Страница 56 из 79
— Съ бараньимъ сѣдломъ, да пожалуй еще съ бабковой мазью. Нонъ… мерси… замахалъ руками Граблинъ, отшатнувшись отъ нея. — Вишь, съ чѣмъ подъѣхала! Тринкенъ — вуй, а баранье сѣдло — ахъ оставьте.
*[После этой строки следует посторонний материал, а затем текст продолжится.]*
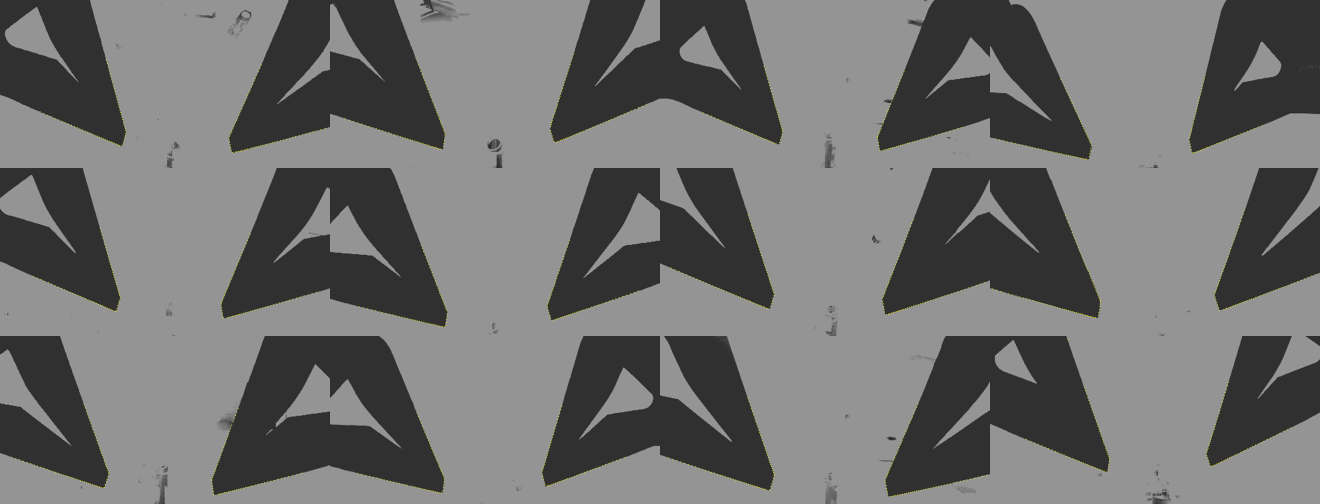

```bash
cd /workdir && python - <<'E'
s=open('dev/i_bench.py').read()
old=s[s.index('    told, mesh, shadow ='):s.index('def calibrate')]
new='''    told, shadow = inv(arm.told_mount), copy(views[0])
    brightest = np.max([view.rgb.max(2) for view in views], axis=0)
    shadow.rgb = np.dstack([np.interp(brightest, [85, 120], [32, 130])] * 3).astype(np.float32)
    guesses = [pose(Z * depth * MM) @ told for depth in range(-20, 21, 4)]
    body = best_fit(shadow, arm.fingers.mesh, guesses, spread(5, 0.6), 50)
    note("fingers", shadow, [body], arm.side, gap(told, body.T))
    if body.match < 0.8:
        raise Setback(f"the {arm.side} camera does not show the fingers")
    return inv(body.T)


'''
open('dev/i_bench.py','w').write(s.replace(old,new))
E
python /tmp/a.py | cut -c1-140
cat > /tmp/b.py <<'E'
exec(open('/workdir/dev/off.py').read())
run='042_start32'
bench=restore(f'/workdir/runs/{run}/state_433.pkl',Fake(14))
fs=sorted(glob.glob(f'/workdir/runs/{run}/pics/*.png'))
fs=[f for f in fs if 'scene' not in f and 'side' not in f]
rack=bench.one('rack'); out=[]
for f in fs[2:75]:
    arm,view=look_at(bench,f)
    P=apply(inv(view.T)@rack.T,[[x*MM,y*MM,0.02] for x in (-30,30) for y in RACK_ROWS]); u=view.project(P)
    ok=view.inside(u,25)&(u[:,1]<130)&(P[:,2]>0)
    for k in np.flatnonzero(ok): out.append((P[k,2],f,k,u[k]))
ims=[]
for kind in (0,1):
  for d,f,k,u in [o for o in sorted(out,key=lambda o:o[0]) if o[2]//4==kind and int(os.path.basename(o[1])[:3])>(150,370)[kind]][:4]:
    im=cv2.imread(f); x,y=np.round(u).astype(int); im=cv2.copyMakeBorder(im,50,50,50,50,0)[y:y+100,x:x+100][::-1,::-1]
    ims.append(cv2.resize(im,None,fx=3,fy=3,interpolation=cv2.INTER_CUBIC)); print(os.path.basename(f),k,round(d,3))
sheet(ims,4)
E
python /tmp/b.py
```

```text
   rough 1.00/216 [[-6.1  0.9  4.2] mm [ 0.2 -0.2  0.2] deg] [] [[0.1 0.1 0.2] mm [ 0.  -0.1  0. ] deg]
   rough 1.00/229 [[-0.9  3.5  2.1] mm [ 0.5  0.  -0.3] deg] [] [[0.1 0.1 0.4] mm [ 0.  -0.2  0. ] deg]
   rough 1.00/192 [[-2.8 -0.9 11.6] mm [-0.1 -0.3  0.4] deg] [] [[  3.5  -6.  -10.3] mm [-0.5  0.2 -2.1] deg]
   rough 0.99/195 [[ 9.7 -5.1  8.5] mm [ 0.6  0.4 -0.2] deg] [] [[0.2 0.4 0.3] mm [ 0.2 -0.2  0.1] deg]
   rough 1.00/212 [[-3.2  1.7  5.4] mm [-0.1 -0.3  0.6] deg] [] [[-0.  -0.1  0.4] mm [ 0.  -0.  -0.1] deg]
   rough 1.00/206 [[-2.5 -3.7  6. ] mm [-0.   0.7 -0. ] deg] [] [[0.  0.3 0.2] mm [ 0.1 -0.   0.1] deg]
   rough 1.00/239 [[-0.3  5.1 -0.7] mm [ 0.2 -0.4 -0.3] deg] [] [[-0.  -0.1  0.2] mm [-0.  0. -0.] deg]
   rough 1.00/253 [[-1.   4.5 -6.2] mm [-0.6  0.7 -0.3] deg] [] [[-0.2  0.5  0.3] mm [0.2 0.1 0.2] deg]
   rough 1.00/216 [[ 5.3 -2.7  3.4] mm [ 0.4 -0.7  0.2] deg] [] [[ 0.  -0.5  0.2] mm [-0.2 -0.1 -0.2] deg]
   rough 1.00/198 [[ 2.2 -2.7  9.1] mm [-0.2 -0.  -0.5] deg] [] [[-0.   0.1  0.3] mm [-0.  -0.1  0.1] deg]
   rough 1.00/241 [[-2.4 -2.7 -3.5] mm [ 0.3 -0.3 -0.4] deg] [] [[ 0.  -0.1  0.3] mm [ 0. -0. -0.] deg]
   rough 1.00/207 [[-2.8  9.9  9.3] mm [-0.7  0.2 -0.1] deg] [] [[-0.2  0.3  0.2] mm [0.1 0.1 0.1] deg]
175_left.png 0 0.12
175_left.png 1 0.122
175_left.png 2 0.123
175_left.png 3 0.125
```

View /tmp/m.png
Завязался разговоръ между русской компаніей и англичанами. Хотя англичане говорили по англійски, а русскіе по русски, но съ прибавленіемъ пантомимъ кой-какъ понимали другъ друга. Пожилой англичанинъ съ любопытствомъ разсматривалъ серебряный стаканчикъ съ чернью и просилъ у Николая Ивановича продать ему этотъ стаканчикъ или промѣнять на дорожный карманный приборъ, состоящій изъ вилки, ножика, штопора и ложки. Англичанка подносила всѣмъ портвейнъ изъ хрустальной рюмки. Конуринъ взялъ отъ нея рюмку и, сбираясь проглотить ея содержимое, крикнулъ:
— Вивъ англичанъ!
— Зачѣмъ? Съ какой стати? Очень нужно! Ну, ихъ къ чорту! дернулъ его за рукавъ Граблинъ и пролилъ портвейнъ. — Англичане самое пронзительное сословіе, а вы за ихъ здоровье…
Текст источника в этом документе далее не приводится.